This is where the breakdown is. Cloudflare will get the certificate for *.github.io, however it is making the request for the custom domain. It is unable to validate the certificate.
It is impossible to enable "strict" SSL mode, because it cannot validate the certificate. And as such, a bad if able to trick cloudflare to resolve username.github.io to themselves could use any SSL certificate they choose.
This is admittedly an edge case, but in such an event, the end user would see a trusted certificate and be proxied to a bad site.
You're right - the request to the origin will be encrypted but not fully validated since the host header will be different. It's still an encrypted connection though which is what the OP was asking about.
How do you do that in CloudFlare? I didn't know you could change the host in non-enterprise versions. All I've seen is the ability to proxy request to a specific IP or CNAME.
If you CNAME your site to foo.github.com, it doesn't change the R-URI or Host header.
That article doesn't address what I said at all. That's showing how to disable encryption on the backend (CF to Github) by selecting "Flexible".
Looking at CF's help again and having used them a bit, there seems to be no way at all to enable full encryption (user-CF-github) with CF's non-enterprise offerings. This is because the request from CF to Github is still requested with your domain name (TLS and host header).

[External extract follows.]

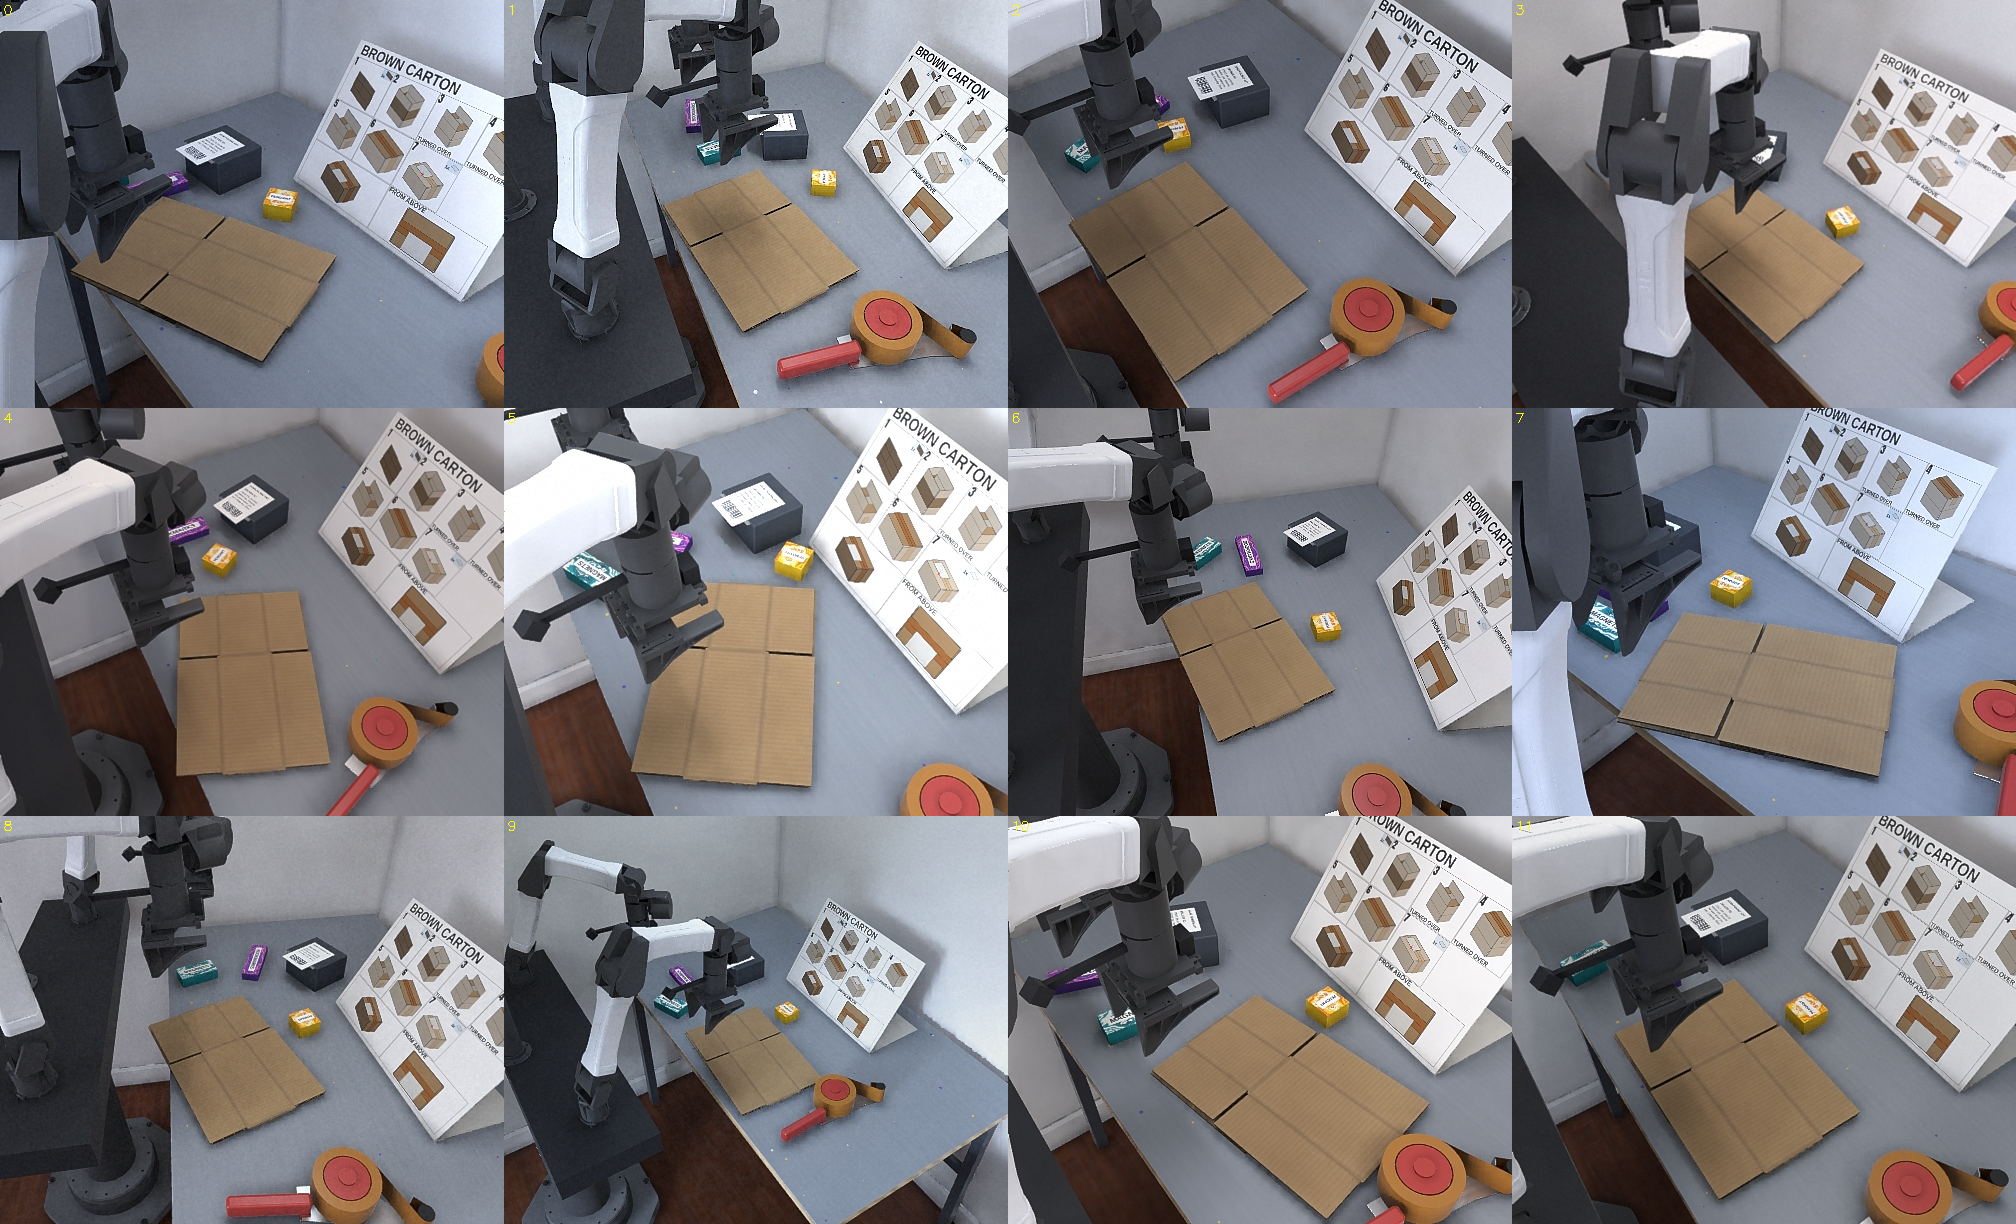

In order for it to work with Github's *.github.io cert, Cloudflare would need to offer an option to rewrite the request itself, not just proxy it.
You're right that the host header wouldn't match but Cloudflare has an option to enable SSL to origin without checking for completely validated certificate. They call this Full rather than Strict: https://www.cloudflare.com/a/static/images/ssl/ssl.png
So you can still get an encrypted connection without a verified certificate.

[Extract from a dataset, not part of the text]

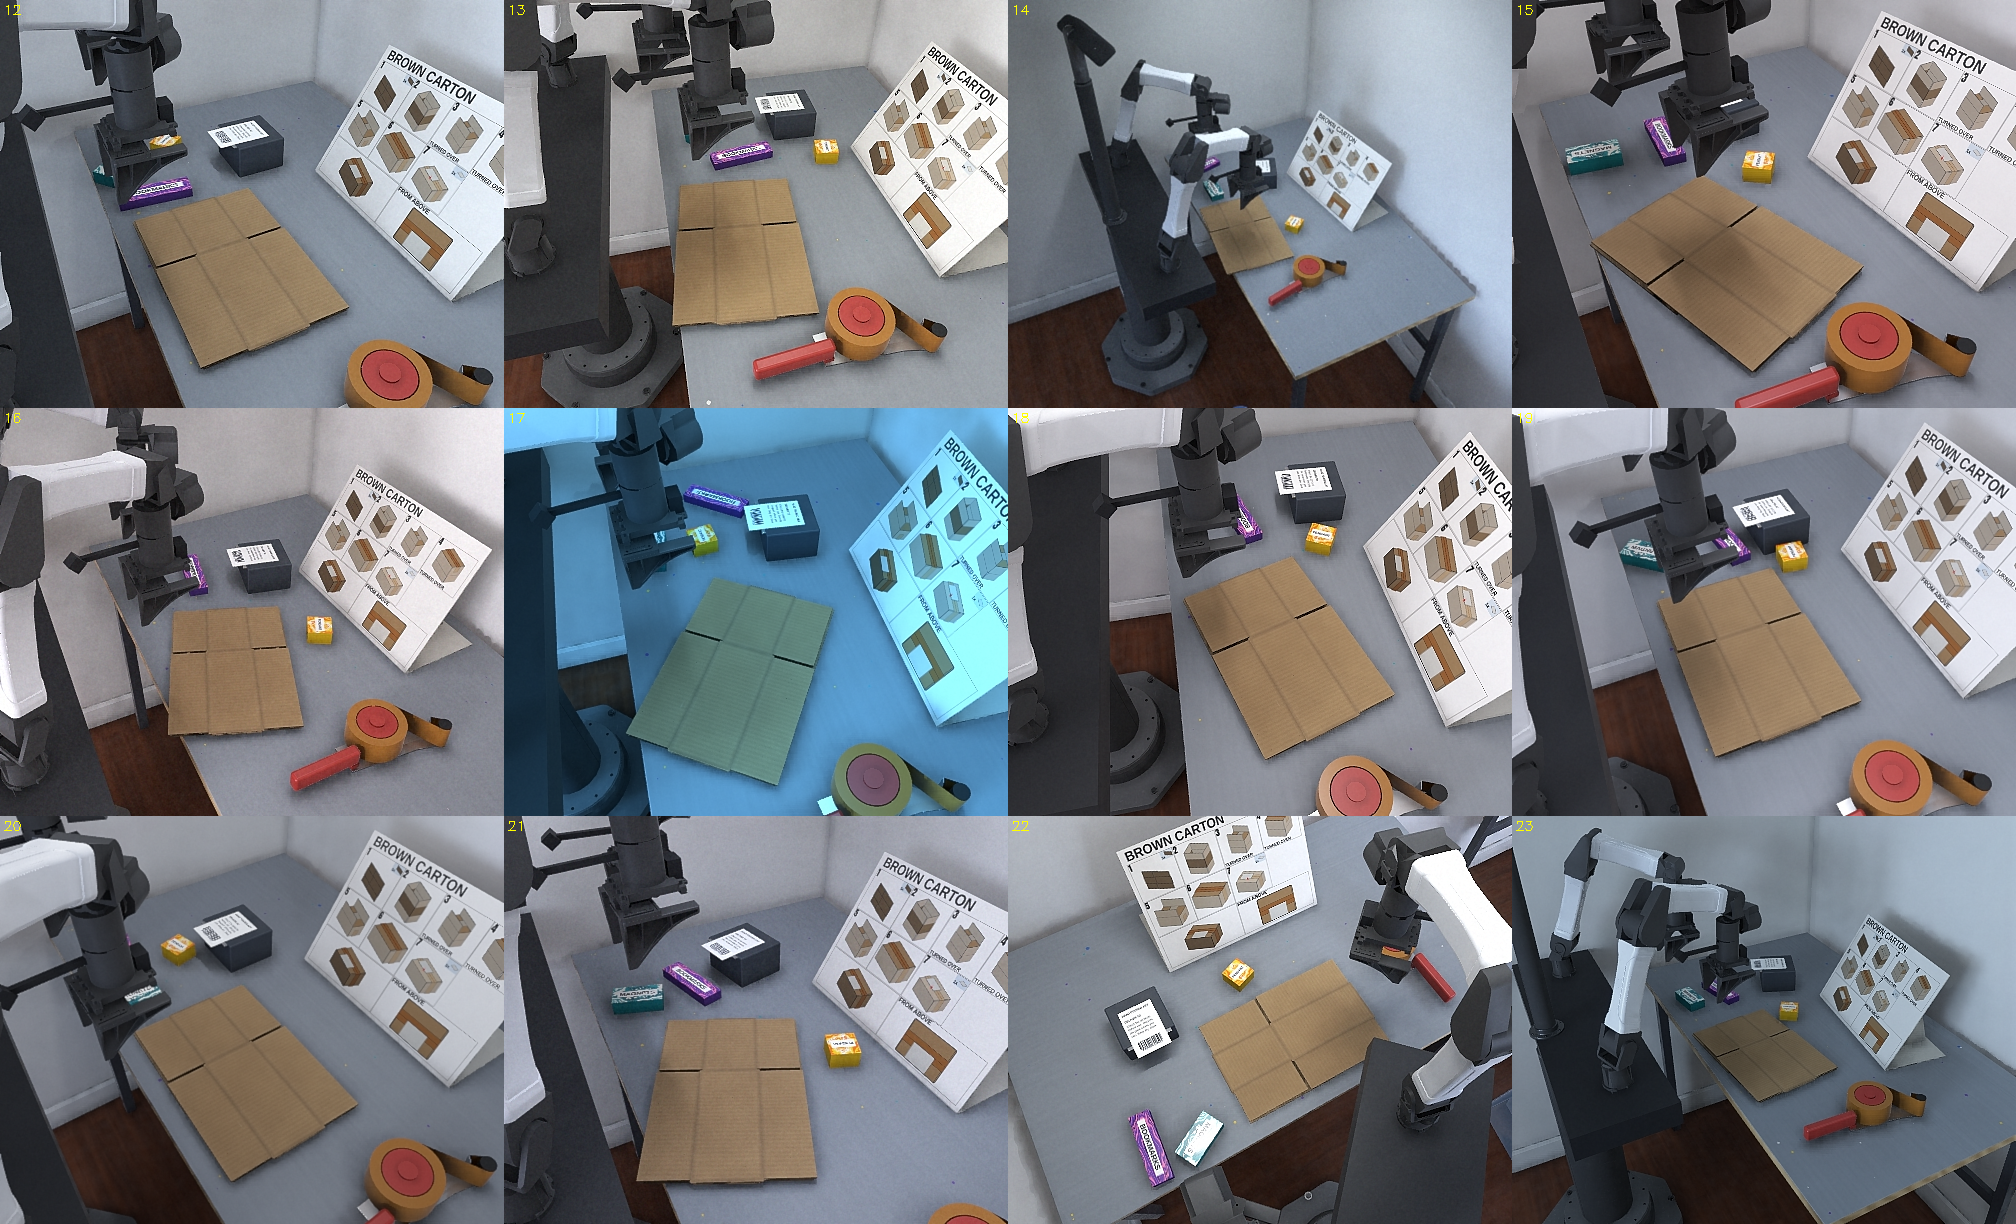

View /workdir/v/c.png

>encrypted connection without a verified certificate
Encryption doesn't work very well without authentication. In most cases any attacker with access to the medium has read+write. And without auth, you only need to, say, change DNS to insert yourself.

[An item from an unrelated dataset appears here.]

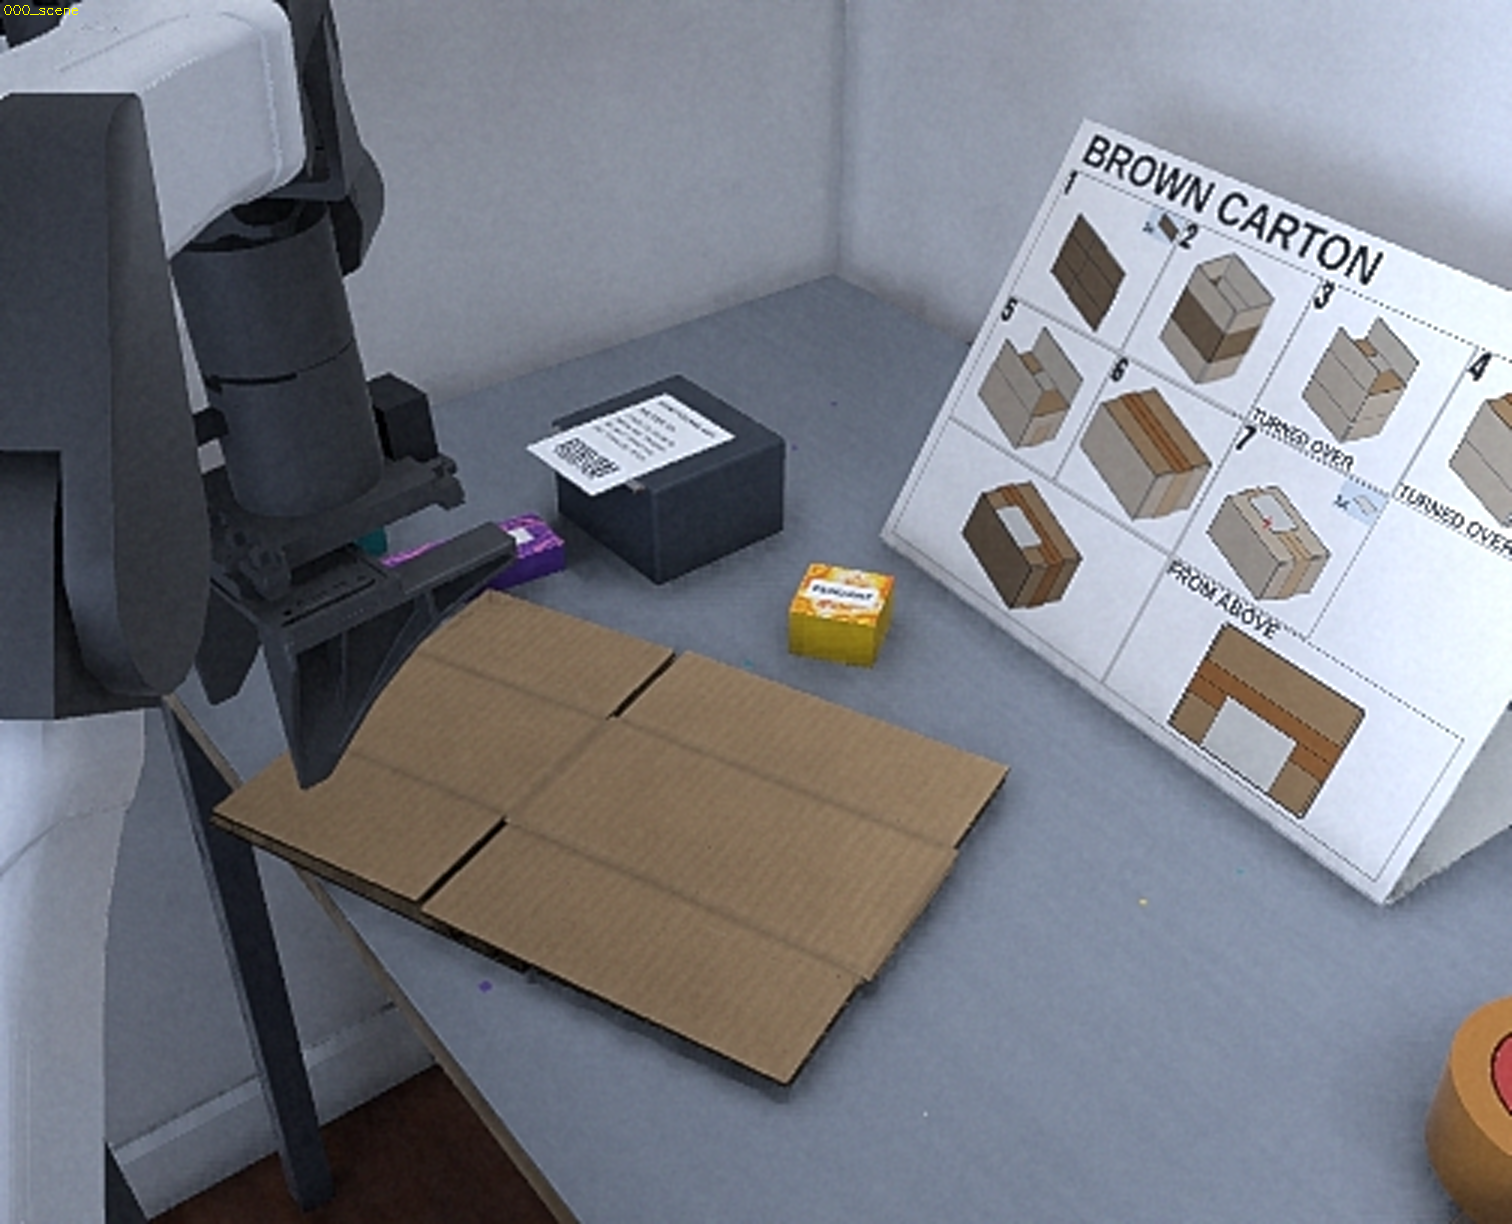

Opportunistic encryption is really just a last-line defence against dragnet type surveillance. Which is good, but it's hardly having end-to-end.
It is impossible to enable "strict" SSL mode, because it cannot validate the certificate. And as such, a bad if able to trick cloudflare to resolve username.github.io to themselves could use any SSL certificate they choose.
This is admittedly an edge case, but in such an event, the end user would see a trusted certificate and be proxied to a bad site.